China’s Auto Reform: One Foot on the Gas, One Foot on the Brake

In the Hutong

Good grief, March already?

2111 hrs.


The Associated Press is reporting that we can expect China to undertake a reform of its largely state-owned auto manufacturing sector. The plan apparently calls for China to winnow the number of domestic auto manufacturers from 14 down to 10.

No, Not THAT Big 10…

The AP report refers to a Chinese “Big 10” made up of a top tier of auto makers with the capacity to make 2 million vehicles or more (Shanghai Automotive Industry Corporation (SAIC), First Automobile Works (FAW), Dongfeng Motor, and Changan Motor) and a second tier of six manufacturers with capacity of around 1 million cars per year.

First, some perspective: a million cars a year is not small, but Ford and GM will probably make around 9 million vehicles apiece this year, so “Big 10” is still relative.

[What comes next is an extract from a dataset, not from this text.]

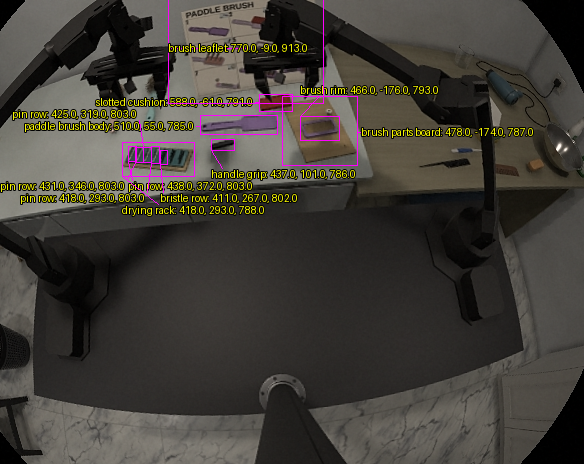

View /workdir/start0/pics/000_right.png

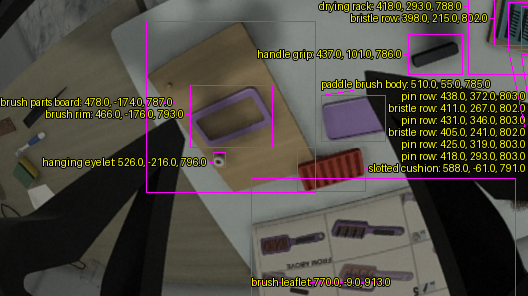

Second, in an environment where the auto business is so difficult that even Toyota is starting to sweat, one might ask whether China is being a tad cautious in reforming the auto business. It would seem a tad ambitious to envision a global market with sufficient room for ten Chinese car brands.

In truth, China is being cautious about consolidating the country’s auto business, and for good reasons.

Slow and Steady

The first and most important is the geographic dispersion of China’s car makers, and the political challenges that implies. Unlike the U.S. car industry, which was traditionally concentrated in the state of Michigan, China’s automakers are scattered around China.

Closing one – even if it is just eliminating the brand and keeping the factory – means favoring one region over another, and that is sensitive in an economy so careful with its local companies that domestic protectionism remains a major challenge to the country’s development.

Edmunds Inside Line notes that if local governments want they can derail the process. Even if they do, that derailment won’t be permanent – the central government will get its way, but the question will be the cost: each closure is going to demand negotiation and horse-trading among the governments, meaning more costs and delays.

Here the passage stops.